Weakland, likening Murphy to a "difficult" child, then reminded Bertone that three psychologists had determined he was a "typical" pedophile, in that he felt himself a victim.

But Bertone suggested Murphy take a spiritual retreat to determine if he is truly sorry, or otherwise face possible defrocking.

"Before the meeting ended, Monsignor Weakland reaffirmed the difficulty he will have to make the deaf community understand the lightness of these provisions," the summary noted.

The documents contain no response from Ratzinger.

The documents emerged even as the Vatican deals with an ever-widening church abuse scandal sweeping several European countries. Benedict last week issued an unprecedented letter to Ireland addressing the 16 years of church cover-up scandals there.
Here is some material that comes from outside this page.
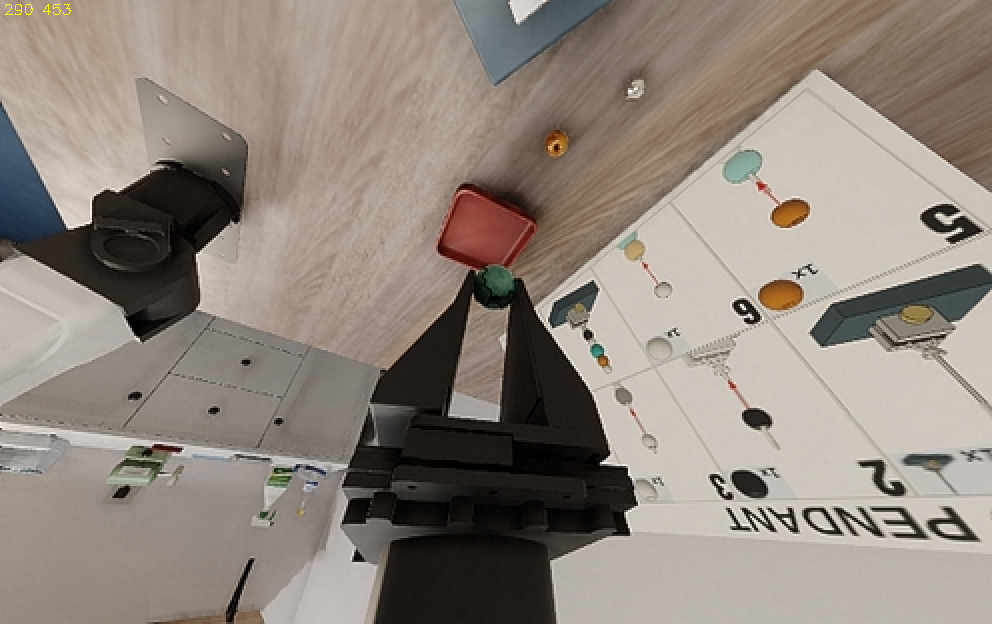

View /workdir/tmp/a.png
But he has yet to say anything about his handling of a case in Germany known to have developed when, as cardinal, he oversaw the Munich Archdiocese from 1977 to 1982.

After Murphy was removed from the school in 1974, he went to northern Wisconsin, where he spent the rest of his life working in parishes, schools and, according to one lawsuit, a juvenile detention center.

Previously released court documents show Weakland oversaw a 1993 evaluation of Murphy that concluded the priest likely assaulted up to 200 students at the school.

Weakland resigned as archbishop in 2002 after admitting the archdiocese secretly paid $450,000 to a man who accused him of sexual abuse.
 
I don't expect he would. But I can't see the Church recovering any lost authority or respect if he doesn't.
But don't they have convenient illnesses and sudden deaths for the Liabilities, or am I thinking of another organisation? :confused:

Hmmmmm, if I was rude to a customer at work I'd risk the sack. Why has he got away with this for so long? :(
 
Murphy — then ailing and elderly — should instead repent and be restricted from celebrating Mass outside of his diocese.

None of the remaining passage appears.